In the 2021/22 financial year, Entain had an online net gaming revenue (revenue before deducting VAT) of £3.1 billion, but made a net profit of ‘just’ £275.6 million after tax. You can see the financial report for yourself here.
Their net profit before tax, which is what we are interested in when trying to establish a profit margin, was £393.2 million.
That’s a net profit margin of about 12.68% overall.
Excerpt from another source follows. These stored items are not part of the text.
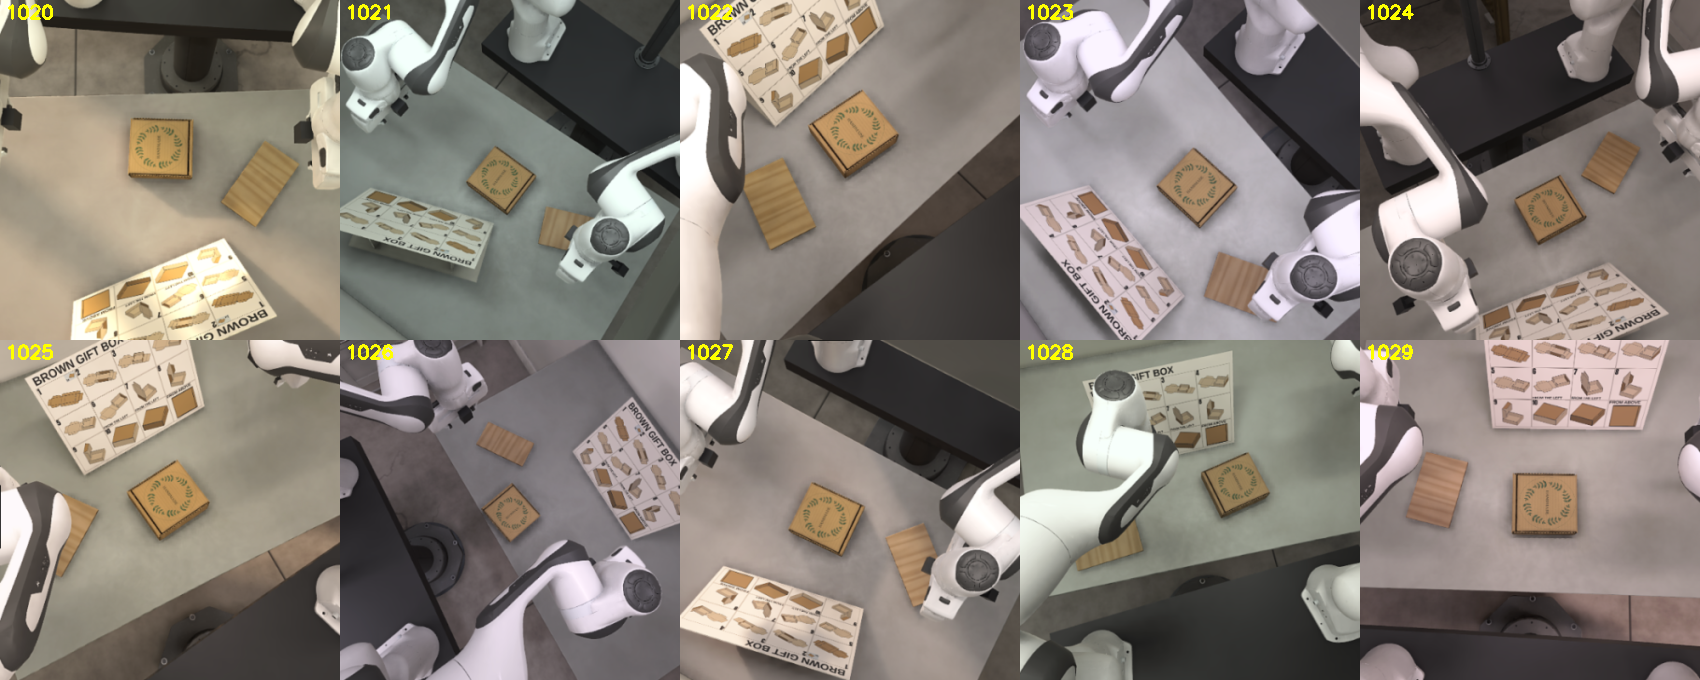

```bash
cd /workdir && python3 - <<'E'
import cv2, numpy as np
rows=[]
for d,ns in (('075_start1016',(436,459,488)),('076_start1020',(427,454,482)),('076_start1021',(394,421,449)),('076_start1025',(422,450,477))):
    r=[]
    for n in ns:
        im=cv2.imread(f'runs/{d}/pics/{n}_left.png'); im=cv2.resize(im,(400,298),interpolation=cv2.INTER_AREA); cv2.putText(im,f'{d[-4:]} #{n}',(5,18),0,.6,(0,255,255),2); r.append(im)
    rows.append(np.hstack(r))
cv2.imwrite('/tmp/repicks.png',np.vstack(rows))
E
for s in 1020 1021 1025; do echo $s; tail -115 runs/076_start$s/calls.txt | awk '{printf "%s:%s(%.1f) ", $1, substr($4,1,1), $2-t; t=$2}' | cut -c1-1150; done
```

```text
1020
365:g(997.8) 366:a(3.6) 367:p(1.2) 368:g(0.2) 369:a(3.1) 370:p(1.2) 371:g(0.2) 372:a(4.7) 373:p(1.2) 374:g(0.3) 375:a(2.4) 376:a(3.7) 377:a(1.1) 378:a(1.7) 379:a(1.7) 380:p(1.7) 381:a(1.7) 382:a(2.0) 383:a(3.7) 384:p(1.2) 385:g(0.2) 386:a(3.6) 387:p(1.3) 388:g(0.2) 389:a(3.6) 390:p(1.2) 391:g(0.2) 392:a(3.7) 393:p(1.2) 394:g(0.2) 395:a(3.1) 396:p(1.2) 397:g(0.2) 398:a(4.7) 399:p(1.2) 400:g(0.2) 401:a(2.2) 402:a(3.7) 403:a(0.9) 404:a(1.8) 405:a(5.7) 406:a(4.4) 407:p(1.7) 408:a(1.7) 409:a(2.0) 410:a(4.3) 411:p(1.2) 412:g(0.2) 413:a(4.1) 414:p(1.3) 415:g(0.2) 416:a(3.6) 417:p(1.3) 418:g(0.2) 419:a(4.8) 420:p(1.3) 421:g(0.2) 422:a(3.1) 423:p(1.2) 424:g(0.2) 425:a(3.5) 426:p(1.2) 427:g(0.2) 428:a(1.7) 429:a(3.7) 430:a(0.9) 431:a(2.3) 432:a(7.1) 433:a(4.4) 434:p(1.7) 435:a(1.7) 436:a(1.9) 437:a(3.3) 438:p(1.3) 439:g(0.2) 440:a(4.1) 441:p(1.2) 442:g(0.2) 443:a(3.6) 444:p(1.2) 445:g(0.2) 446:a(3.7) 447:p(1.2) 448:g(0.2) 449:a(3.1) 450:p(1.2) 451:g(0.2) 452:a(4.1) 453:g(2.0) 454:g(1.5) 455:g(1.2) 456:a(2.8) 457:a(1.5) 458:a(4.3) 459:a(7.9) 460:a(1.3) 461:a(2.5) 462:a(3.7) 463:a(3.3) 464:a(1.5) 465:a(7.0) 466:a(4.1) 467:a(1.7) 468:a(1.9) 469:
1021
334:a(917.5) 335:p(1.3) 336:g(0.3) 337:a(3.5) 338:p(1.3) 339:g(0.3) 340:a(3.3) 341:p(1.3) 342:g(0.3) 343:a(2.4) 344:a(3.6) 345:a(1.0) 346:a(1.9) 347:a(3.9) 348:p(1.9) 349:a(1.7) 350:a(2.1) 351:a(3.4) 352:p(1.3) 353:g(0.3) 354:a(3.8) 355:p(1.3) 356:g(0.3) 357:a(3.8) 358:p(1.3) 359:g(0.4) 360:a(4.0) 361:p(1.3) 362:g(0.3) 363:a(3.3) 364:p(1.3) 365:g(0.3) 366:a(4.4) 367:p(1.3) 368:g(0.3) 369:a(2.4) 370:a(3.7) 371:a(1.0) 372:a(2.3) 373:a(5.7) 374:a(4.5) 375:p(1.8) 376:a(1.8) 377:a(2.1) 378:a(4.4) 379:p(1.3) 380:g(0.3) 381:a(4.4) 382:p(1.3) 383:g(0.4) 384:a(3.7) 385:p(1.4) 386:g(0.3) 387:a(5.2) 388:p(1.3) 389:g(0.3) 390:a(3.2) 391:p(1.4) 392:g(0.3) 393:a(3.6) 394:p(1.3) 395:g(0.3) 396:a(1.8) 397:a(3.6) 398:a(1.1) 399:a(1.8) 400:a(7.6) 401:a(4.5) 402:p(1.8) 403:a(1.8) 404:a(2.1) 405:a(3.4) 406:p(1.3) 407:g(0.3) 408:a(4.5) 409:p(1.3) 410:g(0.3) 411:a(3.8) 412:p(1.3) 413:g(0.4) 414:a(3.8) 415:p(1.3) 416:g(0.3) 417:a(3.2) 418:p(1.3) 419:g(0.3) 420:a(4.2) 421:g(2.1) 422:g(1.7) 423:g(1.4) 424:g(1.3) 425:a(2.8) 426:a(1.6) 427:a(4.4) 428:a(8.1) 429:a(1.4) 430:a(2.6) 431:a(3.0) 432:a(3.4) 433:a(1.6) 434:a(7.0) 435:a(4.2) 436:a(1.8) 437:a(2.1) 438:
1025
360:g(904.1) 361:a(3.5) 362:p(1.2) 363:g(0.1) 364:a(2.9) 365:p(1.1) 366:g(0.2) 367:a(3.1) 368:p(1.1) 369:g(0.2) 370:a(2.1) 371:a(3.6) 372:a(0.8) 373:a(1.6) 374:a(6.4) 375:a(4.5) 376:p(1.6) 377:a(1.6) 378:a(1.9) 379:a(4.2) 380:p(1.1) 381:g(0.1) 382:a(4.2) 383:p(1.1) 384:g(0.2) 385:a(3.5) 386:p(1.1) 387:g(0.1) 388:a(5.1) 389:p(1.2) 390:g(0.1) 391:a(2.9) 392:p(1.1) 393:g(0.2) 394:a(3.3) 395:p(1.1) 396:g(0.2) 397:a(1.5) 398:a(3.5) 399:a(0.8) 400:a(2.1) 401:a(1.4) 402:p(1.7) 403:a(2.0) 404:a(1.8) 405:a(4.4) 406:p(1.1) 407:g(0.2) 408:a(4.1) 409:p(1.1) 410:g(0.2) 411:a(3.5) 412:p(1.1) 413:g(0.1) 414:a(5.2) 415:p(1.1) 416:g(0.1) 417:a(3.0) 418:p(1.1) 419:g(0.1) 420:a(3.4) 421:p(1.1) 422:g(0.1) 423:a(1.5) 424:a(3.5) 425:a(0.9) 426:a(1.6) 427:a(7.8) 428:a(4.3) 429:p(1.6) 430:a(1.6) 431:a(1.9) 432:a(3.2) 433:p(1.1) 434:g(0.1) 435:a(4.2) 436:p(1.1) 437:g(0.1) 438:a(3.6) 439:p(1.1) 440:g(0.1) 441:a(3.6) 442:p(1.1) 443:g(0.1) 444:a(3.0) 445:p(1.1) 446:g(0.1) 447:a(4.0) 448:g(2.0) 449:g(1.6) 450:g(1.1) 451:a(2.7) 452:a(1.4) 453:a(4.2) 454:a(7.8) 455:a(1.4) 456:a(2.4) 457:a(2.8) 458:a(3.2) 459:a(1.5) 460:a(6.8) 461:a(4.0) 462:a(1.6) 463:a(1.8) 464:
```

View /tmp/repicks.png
If you are wondering where the rest of Entain’s £3.1 billion went, gambling companies have to pay a pretty hefty levy on every bet placed with them (before getting taxed on any profits), as well as paying for licenses, royalties to software providers, affiliate commissions, their own marketing costs, fees to payment providers, and on it goes.
Although these figures relate to a company with many casinos and other betting businesses in its group, an independent casino or online casino will be facing the same sorts of costs against their income, just on a smaller scale.
This sort of margin seems fairly standard for the bigger companies, as if we look art the same figures for Flutter, the group that owns Paddy Power, Betfair, Sky Vegas, and many others, we get a net profit margin of 11.36% overall.
On the other hand, 888 who are a much smaller company, come out with a much lower 8.77% net profit margin.
Lower even than The Rank Group with a 10.07% net profit margin. We went back to 2019 for them because any results post 2019 would be hugely impacted by the covid lockdown and not give a true indication of usual market conditions. Rank operate Grosvenor Casino and Mecca Bingo which are obviously real world venues, so this is where the majority of their income is from.